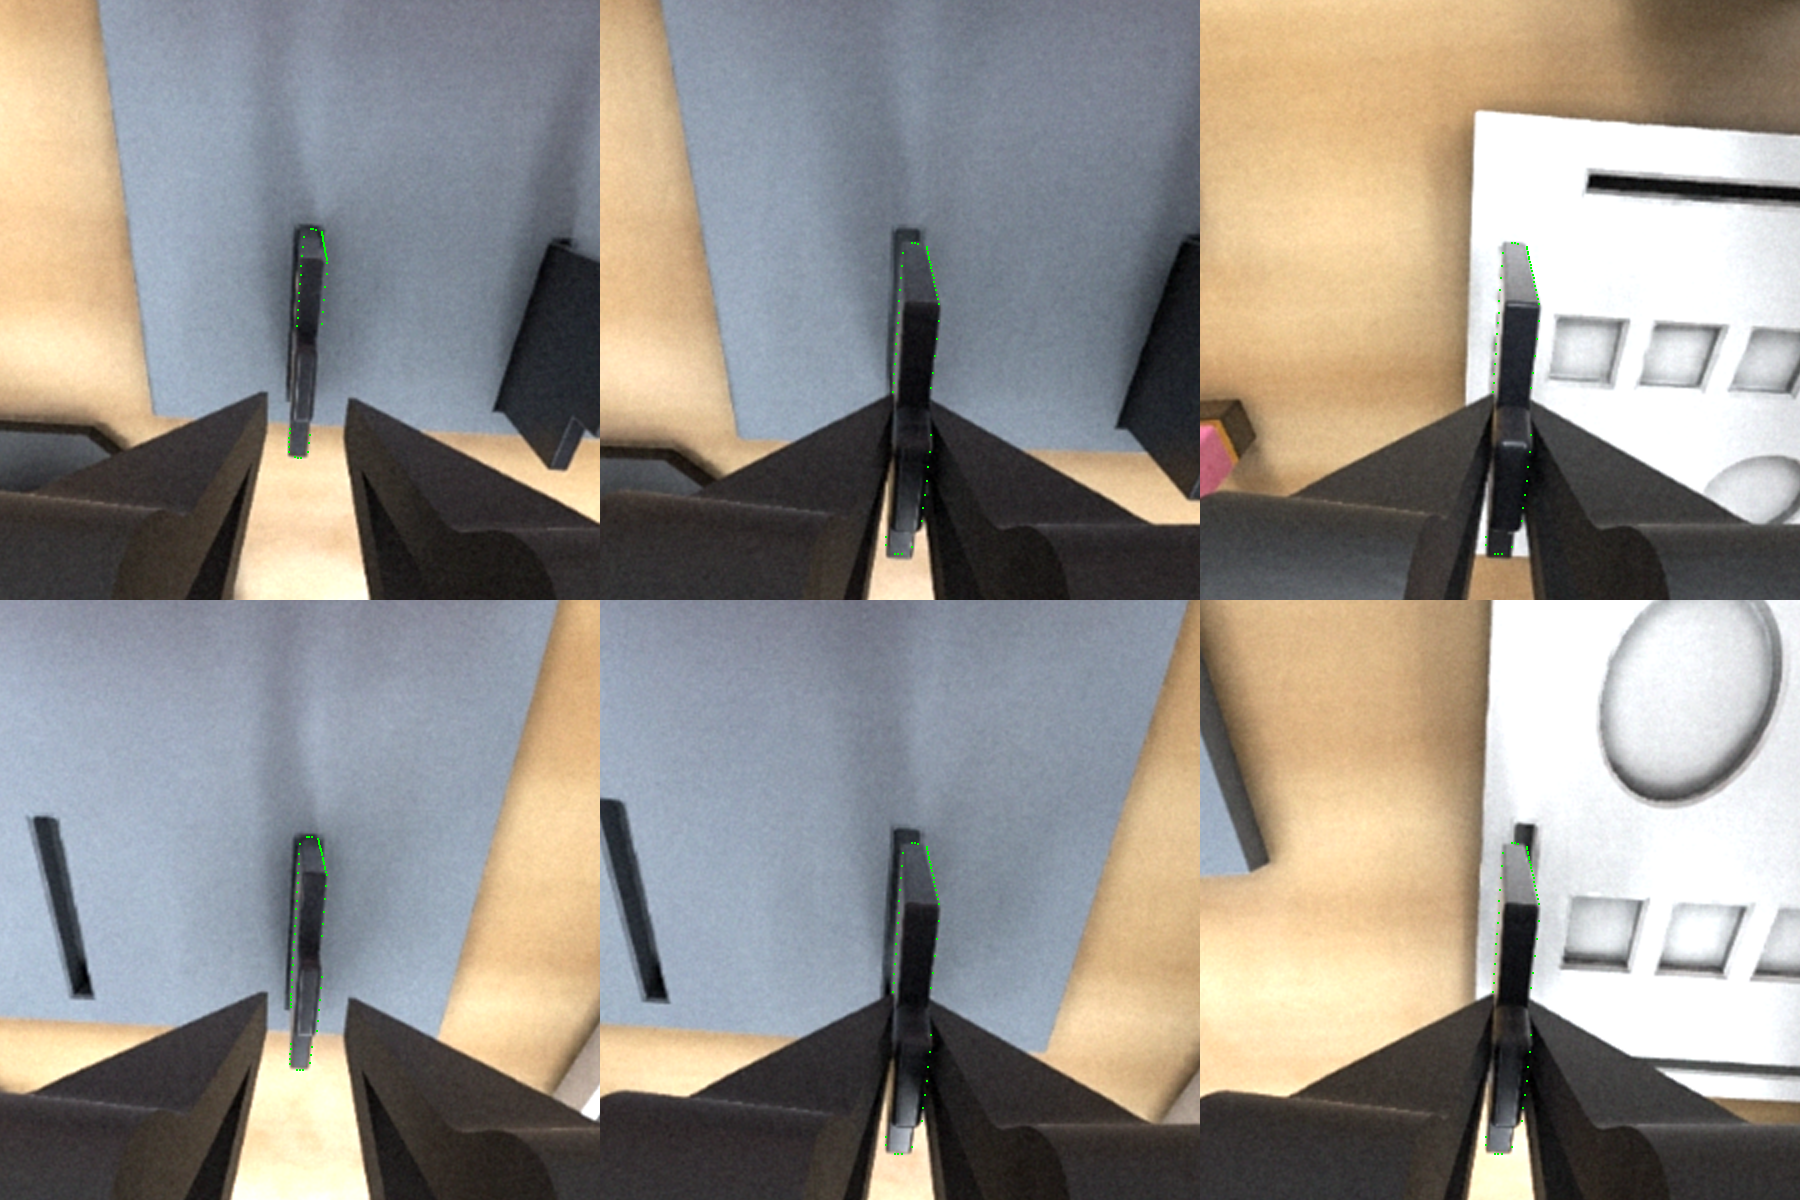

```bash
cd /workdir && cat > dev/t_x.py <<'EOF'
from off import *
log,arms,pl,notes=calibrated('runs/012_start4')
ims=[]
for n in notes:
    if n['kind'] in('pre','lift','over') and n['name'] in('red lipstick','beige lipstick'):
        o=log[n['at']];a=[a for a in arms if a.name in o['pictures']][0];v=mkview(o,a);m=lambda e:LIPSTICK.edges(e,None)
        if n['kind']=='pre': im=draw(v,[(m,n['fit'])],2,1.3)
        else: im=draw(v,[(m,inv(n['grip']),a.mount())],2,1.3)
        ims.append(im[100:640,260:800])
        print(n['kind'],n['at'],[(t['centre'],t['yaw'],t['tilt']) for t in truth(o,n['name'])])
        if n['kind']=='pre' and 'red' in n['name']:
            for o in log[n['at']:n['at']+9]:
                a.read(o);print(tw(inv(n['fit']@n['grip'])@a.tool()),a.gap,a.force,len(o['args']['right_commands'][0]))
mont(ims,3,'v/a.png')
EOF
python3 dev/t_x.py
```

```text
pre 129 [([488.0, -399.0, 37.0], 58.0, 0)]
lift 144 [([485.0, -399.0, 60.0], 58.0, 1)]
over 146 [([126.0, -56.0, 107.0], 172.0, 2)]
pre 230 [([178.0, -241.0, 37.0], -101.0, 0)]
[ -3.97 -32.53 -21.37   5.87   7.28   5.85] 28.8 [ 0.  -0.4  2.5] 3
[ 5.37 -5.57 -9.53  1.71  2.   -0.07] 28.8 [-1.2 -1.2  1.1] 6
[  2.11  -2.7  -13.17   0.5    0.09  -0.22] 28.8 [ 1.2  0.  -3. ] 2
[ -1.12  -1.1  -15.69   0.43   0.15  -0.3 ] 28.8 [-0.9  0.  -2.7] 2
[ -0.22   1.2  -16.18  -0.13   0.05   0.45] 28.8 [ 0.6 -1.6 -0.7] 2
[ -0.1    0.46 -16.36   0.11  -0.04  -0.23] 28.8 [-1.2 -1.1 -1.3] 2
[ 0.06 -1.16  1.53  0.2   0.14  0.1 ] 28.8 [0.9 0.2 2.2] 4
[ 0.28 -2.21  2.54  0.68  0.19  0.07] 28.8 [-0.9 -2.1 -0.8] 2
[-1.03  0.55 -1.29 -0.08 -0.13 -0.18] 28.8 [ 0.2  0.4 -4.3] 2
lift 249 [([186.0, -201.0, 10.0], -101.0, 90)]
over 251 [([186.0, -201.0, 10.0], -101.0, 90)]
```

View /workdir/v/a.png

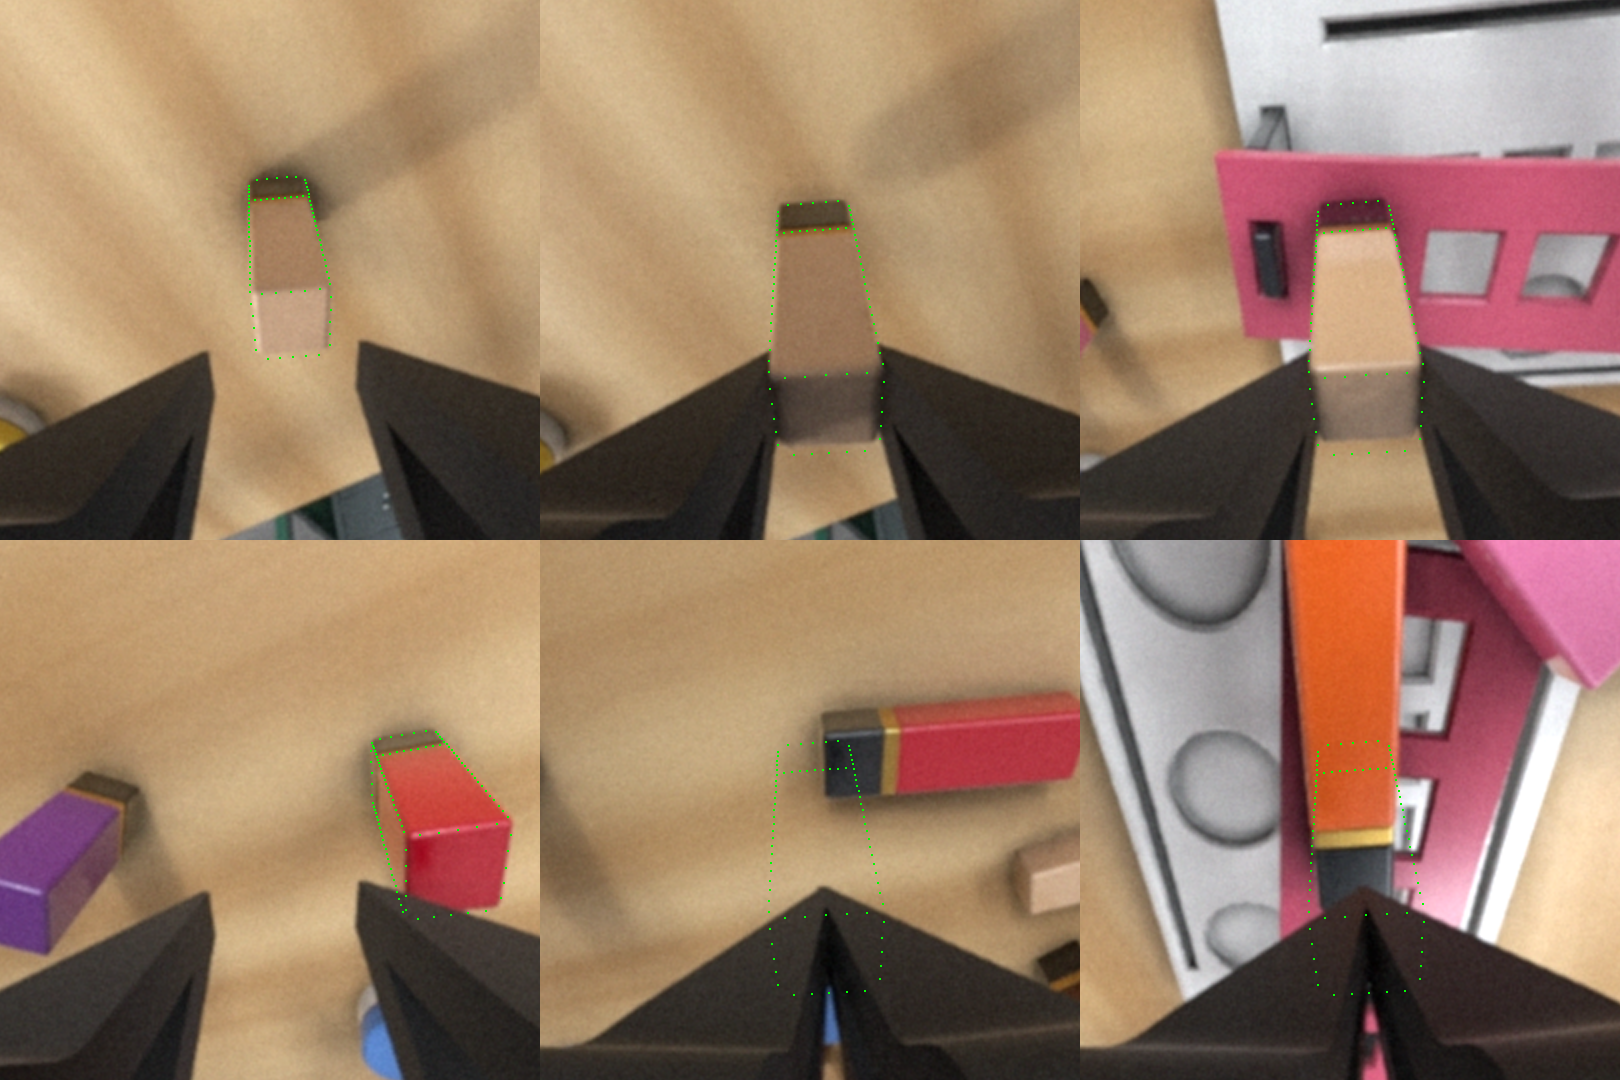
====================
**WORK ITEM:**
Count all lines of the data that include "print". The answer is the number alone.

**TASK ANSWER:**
2